Sam: I think they take a bigger chunk every year. Our tax nut here is something like $5,000 a week, and that’s just payroll, not sales tax or anything. For us, we’re past the point of — we own the building. But for new places just starting out, I can’t imagine it, these days.

Do you think there are too many restaurants in Philly?

Sam: Yes. Absolutely. Places do go out of business. Even our neighborhood is a tough little spot. Look at Society Hill Society. Which, by the way, was one of the worst names for a bar in the history of the United States. I don't think you could find a worse name for a bar anywhere, in any city, maybe in any country.

Speaking of names, there’s another place [in Port Richmond] that calls itself New Wave Cafe. Are you connected?

Sam: No. We have the trade name, we opened many years before them, but there’s not a whole lot of confusion between the two places, so we never pursued going after them. It’s on Allegheny Avenue, and they do Polish food. They’re famous for their pierogies. People will occasionally call here by mistake wanting pierogies, but it doesn’t happen often.

 

What’s the deal with all the magnets lining the bar? How many are there?
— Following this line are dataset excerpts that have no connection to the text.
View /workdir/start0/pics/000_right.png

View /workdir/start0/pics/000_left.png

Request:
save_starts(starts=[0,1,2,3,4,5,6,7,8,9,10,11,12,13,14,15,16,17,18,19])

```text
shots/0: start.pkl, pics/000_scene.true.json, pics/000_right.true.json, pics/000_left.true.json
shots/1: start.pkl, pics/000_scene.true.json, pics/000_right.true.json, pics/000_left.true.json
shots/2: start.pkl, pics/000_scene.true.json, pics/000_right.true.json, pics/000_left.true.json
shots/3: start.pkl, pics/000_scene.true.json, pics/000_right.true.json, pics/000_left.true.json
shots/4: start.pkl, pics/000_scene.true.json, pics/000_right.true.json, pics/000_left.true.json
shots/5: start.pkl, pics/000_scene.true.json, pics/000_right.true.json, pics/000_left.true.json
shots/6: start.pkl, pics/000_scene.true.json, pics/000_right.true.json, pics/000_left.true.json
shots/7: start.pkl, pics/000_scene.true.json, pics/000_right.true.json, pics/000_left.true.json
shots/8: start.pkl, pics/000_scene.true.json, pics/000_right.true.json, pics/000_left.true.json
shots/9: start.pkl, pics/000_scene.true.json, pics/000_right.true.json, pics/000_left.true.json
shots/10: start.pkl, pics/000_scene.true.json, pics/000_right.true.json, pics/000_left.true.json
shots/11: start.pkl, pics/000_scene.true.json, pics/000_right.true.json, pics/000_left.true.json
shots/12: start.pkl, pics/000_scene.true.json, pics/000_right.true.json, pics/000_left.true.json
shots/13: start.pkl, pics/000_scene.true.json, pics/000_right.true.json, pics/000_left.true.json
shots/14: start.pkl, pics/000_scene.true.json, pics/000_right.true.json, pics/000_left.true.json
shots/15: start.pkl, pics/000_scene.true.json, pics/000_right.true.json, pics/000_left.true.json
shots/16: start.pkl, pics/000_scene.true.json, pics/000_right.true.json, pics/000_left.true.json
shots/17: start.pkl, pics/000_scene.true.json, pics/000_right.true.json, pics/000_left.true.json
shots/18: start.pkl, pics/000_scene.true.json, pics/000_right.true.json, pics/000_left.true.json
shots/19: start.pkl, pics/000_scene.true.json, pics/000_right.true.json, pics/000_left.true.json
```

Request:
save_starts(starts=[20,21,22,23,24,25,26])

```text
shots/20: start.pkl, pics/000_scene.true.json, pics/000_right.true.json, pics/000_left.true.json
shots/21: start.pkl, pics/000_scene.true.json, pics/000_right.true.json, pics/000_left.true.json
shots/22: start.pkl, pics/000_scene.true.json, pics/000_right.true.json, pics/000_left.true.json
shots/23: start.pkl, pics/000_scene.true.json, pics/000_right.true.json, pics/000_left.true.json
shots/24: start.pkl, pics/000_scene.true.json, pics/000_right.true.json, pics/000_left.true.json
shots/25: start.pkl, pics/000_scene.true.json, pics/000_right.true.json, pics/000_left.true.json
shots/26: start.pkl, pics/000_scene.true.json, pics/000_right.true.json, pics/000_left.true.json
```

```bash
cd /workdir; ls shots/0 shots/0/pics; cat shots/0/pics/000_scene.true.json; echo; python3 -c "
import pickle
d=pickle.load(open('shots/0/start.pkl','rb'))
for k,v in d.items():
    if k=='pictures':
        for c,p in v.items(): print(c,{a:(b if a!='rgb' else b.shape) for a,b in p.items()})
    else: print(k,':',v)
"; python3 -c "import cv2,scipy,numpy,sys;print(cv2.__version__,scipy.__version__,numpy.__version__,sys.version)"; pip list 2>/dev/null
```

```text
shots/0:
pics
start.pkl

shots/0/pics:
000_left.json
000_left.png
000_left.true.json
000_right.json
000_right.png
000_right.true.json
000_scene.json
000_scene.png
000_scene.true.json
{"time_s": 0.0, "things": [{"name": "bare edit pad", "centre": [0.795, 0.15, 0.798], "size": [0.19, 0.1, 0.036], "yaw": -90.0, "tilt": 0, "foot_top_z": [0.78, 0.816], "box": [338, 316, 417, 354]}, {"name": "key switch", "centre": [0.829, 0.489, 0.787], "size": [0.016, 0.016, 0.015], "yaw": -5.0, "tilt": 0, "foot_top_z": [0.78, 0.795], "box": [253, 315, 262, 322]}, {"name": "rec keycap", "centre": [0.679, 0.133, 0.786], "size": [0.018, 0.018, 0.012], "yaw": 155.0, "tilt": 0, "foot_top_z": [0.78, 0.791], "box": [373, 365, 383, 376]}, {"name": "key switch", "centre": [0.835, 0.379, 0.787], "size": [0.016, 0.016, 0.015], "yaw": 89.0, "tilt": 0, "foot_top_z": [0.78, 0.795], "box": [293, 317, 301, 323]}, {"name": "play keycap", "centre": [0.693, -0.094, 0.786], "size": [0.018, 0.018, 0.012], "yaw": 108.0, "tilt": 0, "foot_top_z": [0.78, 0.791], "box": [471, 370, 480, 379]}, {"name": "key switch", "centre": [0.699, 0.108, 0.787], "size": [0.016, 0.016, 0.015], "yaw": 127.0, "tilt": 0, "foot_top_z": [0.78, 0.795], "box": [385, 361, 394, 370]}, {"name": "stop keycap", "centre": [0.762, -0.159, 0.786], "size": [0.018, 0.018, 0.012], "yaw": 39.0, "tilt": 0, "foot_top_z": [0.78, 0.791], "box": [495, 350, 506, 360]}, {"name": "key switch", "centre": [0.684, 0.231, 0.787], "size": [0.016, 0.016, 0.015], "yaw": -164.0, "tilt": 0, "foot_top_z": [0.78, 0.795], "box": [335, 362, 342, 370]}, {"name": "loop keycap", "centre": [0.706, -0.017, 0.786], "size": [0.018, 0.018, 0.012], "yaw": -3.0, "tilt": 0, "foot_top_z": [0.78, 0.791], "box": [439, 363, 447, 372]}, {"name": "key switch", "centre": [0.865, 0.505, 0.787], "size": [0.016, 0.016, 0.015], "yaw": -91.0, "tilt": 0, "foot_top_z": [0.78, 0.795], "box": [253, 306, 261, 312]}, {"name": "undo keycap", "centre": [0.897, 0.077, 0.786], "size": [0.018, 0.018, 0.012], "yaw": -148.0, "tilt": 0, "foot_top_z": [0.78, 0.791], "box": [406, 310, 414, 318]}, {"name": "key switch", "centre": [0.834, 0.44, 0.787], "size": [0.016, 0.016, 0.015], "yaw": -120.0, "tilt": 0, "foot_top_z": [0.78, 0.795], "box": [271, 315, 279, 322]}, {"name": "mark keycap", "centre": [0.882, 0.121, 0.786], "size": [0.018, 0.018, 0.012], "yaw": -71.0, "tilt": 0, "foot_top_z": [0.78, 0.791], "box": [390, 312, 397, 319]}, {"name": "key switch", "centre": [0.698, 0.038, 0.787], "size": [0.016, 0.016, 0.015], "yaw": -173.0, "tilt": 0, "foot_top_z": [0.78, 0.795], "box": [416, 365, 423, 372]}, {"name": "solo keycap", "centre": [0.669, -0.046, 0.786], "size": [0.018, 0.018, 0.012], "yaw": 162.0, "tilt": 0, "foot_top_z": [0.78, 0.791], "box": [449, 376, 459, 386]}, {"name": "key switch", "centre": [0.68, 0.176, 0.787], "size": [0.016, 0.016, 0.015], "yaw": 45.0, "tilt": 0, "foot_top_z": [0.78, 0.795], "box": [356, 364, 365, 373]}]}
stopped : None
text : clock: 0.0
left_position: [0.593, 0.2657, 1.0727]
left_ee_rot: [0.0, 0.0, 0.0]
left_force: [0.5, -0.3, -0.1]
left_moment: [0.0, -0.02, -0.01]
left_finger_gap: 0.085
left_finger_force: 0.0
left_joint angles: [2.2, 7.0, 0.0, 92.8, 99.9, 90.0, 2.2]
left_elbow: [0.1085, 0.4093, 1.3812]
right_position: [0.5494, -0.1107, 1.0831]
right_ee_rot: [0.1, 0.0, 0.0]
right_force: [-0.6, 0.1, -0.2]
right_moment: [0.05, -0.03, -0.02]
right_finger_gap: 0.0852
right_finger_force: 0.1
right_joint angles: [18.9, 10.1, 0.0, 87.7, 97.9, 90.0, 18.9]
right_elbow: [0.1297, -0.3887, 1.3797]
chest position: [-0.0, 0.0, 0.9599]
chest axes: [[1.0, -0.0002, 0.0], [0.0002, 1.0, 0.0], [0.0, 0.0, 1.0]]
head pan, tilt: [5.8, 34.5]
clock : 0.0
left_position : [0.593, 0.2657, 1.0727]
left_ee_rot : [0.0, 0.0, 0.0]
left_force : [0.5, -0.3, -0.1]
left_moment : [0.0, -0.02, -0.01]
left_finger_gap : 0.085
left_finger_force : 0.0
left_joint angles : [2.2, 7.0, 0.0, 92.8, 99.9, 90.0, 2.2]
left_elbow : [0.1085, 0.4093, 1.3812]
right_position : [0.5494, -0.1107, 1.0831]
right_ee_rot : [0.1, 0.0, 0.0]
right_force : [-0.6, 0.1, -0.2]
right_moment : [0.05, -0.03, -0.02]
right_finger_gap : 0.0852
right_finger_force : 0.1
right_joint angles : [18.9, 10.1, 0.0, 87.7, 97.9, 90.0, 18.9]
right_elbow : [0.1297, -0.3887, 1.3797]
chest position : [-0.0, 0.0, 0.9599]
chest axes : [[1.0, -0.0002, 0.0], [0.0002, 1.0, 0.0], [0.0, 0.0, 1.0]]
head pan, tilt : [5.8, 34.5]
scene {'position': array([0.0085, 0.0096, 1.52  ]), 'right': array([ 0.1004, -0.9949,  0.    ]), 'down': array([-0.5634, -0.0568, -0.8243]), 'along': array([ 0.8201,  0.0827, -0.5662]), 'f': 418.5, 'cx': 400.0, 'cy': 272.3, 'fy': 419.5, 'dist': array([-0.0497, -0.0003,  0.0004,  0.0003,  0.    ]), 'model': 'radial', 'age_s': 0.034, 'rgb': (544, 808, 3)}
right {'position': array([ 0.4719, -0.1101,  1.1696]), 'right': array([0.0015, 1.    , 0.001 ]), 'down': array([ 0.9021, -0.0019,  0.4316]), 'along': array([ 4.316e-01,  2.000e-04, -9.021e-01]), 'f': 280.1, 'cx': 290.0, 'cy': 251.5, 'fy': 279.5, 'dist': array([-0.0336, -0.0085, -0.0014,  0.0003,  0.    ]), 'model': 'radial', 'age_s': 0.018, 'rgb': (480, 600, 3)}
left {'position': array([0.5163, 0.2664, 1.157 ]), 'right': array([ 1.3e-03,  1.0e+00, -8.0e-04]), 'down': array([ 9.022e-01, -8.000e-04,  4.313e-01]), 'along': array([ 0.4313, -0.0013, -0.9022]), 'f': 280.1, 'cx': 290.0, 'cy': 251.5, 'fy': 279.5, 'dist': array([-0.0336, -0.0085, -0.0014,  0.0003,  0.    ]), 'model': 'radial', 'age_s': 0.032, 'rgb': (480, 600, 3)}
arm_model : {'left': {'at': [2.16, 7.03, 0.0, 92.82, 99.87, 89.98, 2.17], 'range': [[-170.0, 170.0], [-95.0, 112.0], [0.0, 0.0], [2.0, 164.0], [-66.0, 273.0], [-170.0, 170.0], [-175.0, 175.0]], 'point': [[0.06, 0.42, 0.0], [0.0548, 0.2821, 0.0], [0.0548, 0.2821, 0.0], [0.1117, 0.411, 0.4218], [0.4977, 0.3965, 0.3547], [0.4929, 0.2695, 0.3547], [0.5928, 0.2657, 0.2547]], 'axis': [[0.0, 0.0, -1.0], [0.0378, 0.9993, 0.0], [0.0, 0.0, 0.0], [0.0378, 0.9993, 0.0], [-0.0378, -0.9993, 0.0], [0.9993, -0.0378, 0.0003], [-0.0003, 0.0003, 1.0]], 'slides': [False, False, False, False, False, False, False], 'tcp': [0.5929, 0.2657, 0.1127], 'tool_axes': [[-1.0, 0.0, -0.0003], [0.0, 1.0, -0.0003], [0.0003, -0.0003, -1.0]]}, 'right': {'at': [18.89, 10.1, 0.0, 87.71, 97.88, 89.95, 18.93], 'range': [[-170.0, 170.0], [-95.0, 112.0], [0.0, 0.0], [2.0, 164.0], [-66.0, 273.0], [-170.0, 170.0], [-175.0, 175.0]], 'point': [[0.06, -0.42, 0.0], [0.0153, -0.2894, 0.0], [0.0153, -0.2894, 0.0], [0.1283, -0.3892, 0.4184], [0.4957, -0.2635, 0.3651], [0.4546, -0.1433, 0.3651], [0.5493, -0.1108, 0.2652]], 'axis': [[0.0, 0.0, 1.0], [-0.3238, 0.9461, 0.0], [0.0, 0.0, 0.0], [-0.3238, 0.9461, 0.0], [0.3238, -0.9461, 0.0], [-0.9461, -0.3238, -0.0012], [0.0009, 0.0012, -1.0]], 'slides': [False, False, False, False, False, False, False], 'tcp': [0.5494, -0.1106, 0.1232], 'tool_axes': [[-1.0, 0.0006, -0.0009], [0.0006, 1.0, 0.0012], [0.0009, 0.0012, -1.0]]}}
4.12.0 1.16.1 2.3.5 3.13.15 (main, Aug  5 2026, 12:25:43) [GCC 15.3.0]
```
Aly: I don’t know how many, hundreds. Customers bring them in. It started randomly, when someone’s kid left a Rugrats magnet here, so I put it on the wall, thinking they’d come back for it. A couple weeks later, it was still there, and someone had put another one next to it. So I thought, “OK, let’s just do this.” So if you go away on vacation or a trip, bring back a magnet for us and we’ll buy you a drink.

 

Has the rise of the Internet affected your business?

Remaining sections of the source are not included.